Latin alternative music still has an uphill climb in the United States. Radio programmers who will play Santana aren't going out of their way to discover musicians like Mr. Garcia, and even bilingual musicians can face a language barrier. But when audiences get a chance to hear it, those barriers can topple.
"I don't speak English very good," Bebe said between songs on Saturday at SummerStage. "No es importante. The music is dancing, don't worry the words, it's O.K.!"
― steve-k, Tuesday, 9 August 2005 17:10 (twenty years ago)
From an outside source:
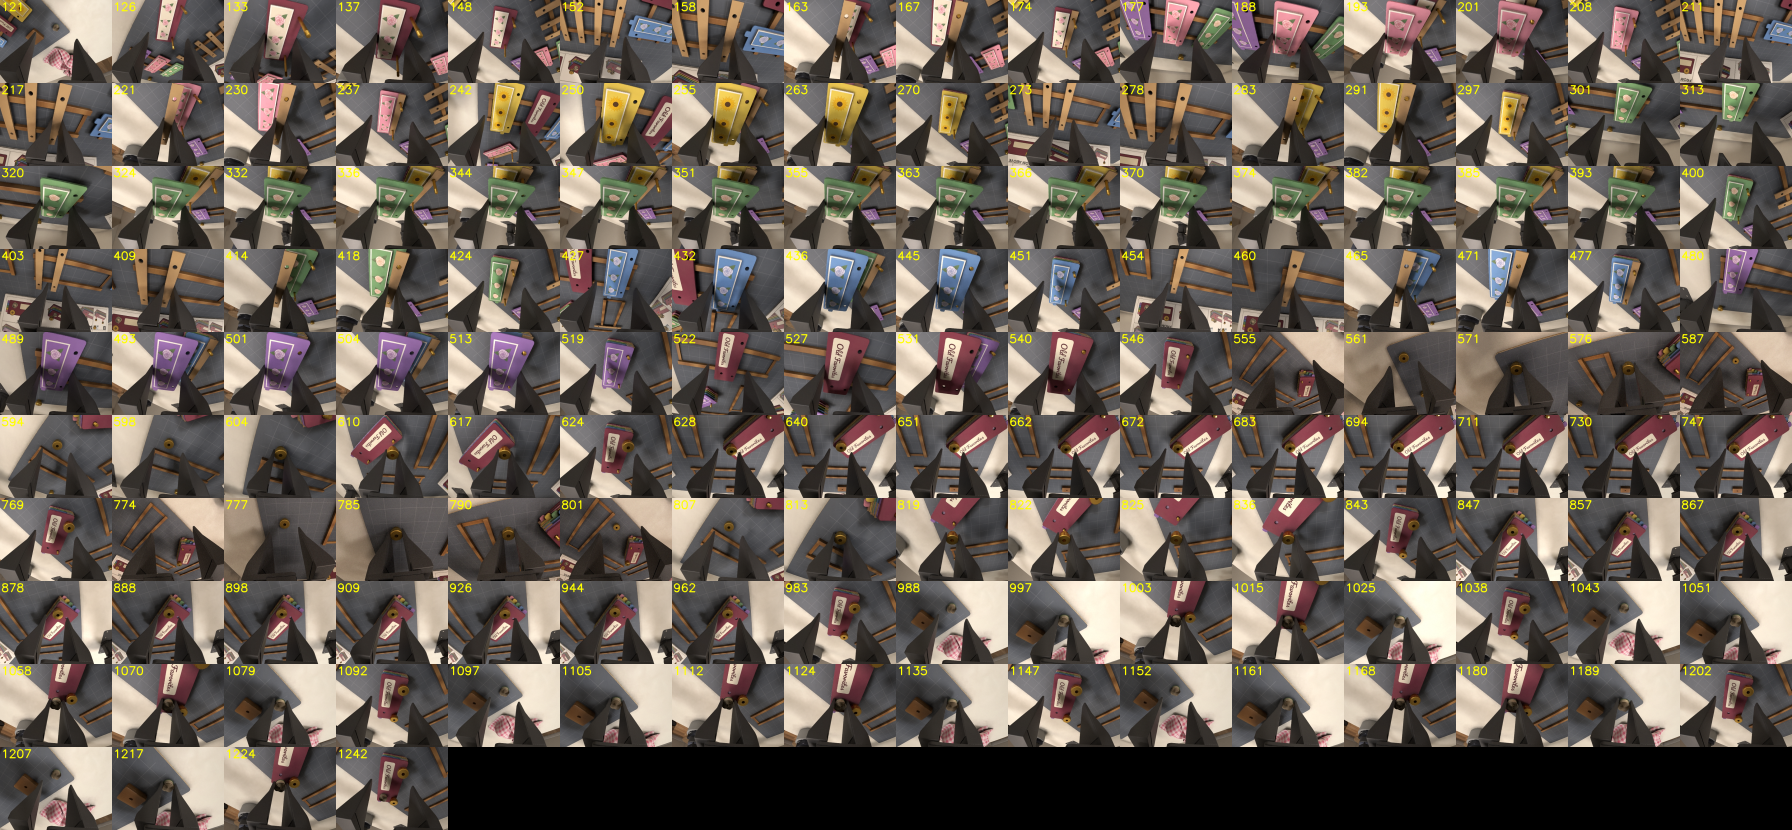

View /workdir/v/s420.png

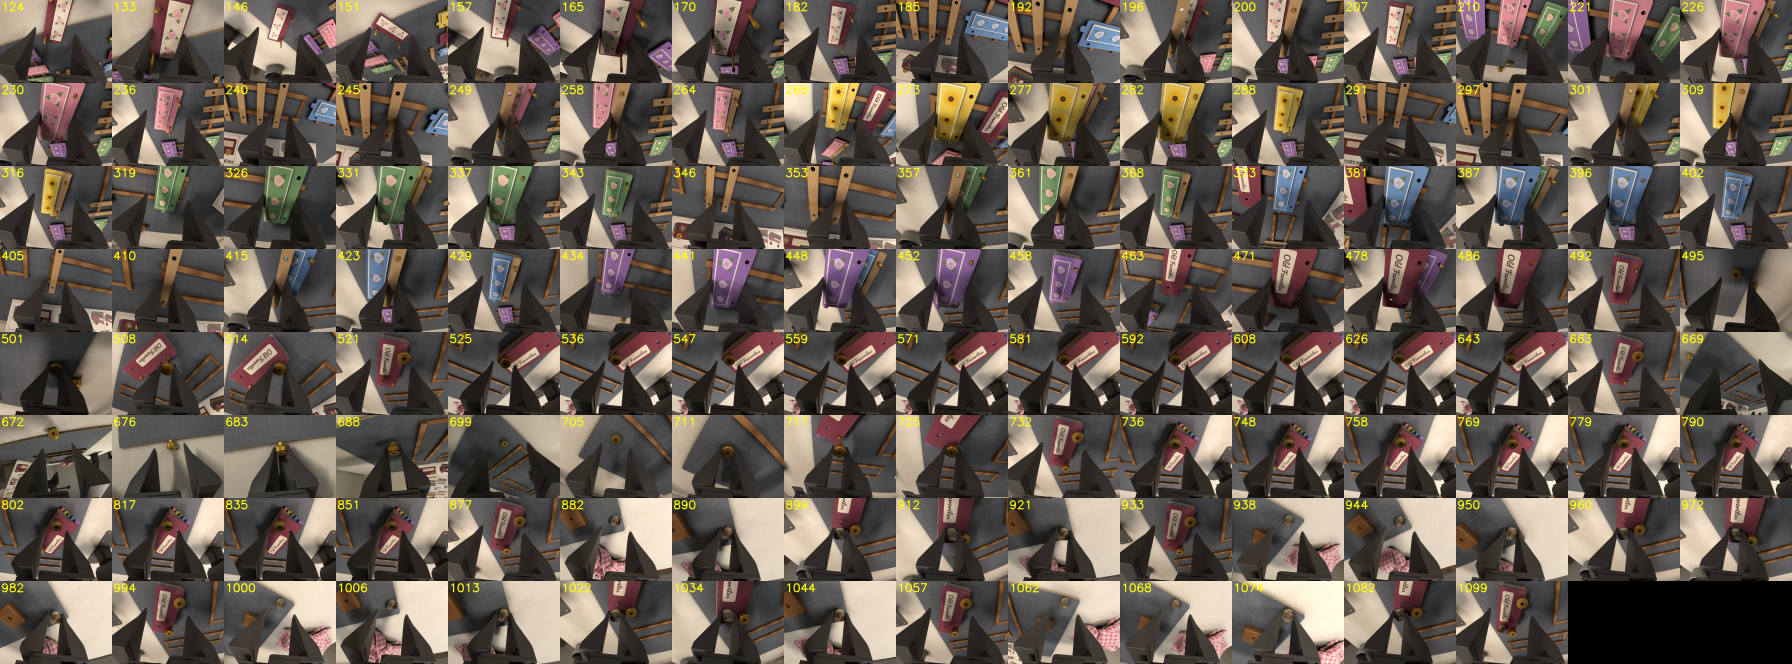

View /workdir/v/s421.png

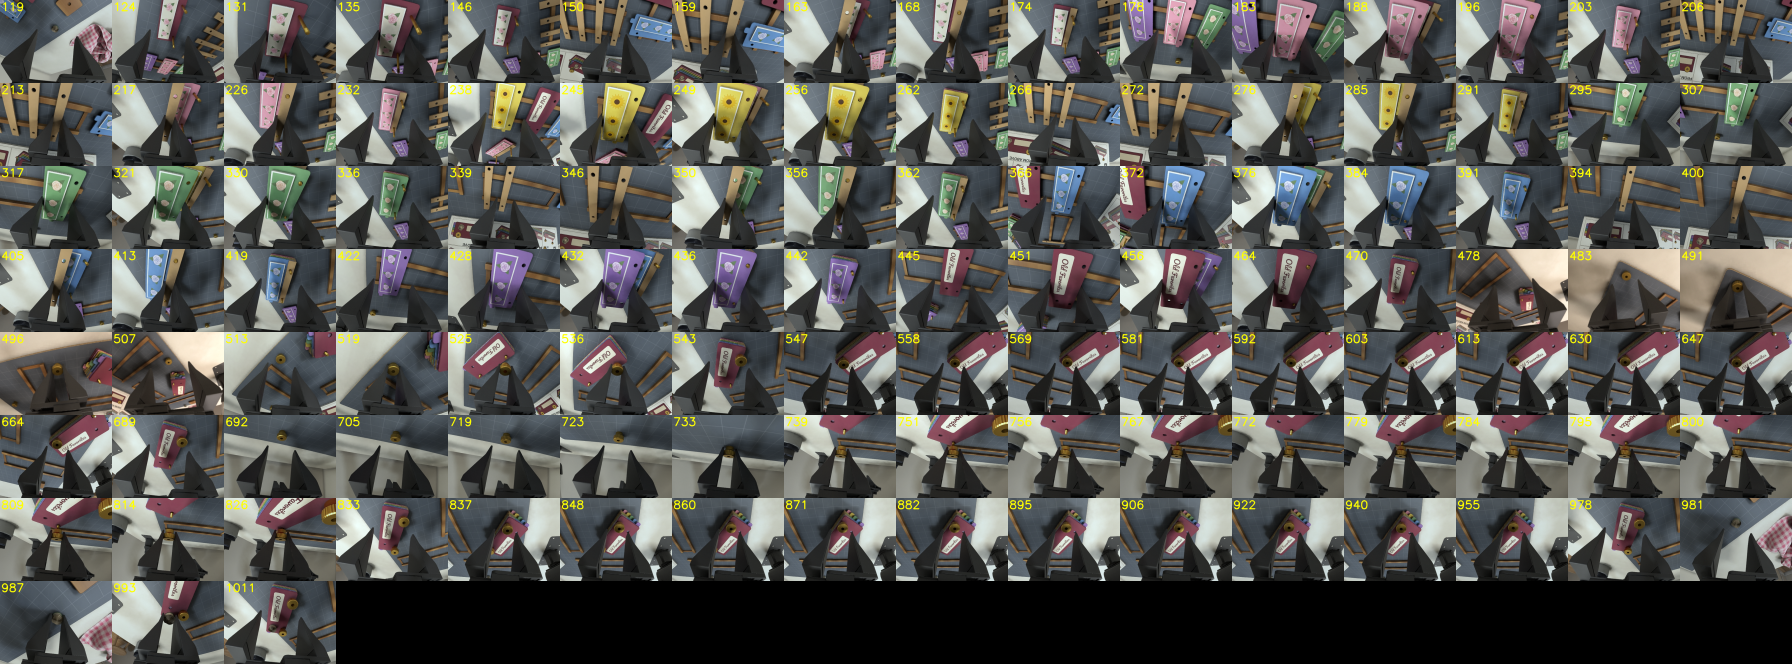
I miss Brooklyn's Caramelize, whose tracks are still on headfullabrains.com (they were a sister band of the still active Maroon, a great young jazz-rock band with some latin elements; more of the latter in another sib, the Benny Lacker Trio, and the city-is-our-drum field/street sounds of J Why and Julz)New album coming from their colleagues Contramano(keep rocking that cello, guys). Also, I just saw this (click on the Charlotte tab at creativeloafing.com--there's a semingly more direct link, but sent through ad alley): Tony Arreaza's the leader of La Rna (tilde in there oops),"the best latin rock band in (Charlotte)...brought rock en espanol to Anglo clubs, with...new song and video, "El Chanchito." Tony is the guy who whips out Slash-meets-Santana guitar solos (h'mm) When he isn't...getting La Rna onto bills with Los Lonely Boys and Los Amigos Invisibles, or (get this) planning the regional rock en espanol festival Carlotan Rock (8/19 at Sk+indalo's [sic]; 8/20 at the Orange Peel in Asheville), Arreaza is contemplating algunas de sus costas favoritas (musicwise, these incl. www.movimientofabrika.com:"Finally, a web page infused with information on the rock en espanol movement in the US and the world! With all sorts of concert, album and video news in both English and Spanish, it is the perfect tool for musicians and fans alike") Speaking of Los Lonely Boys, catch their set with Ronnie Milsap, part of CMT's Crossroads series. They'll be at Farm Aid next month (hopefully broadcast: see farmaid.com) Maybe they'll jam with Willie on "Cisco Kid," like they did on his most recent USA Network special (think they're on the CD of that) Now, if CMT would just add a lot more Latin, who are in *all* CMT's markets, I'm pretty sure (Chuck's even got CMT in Brooklyn now)(hey Steve, come drop some words at freelancementalists again sometime, okay? Thanks for the thread.Vaya!)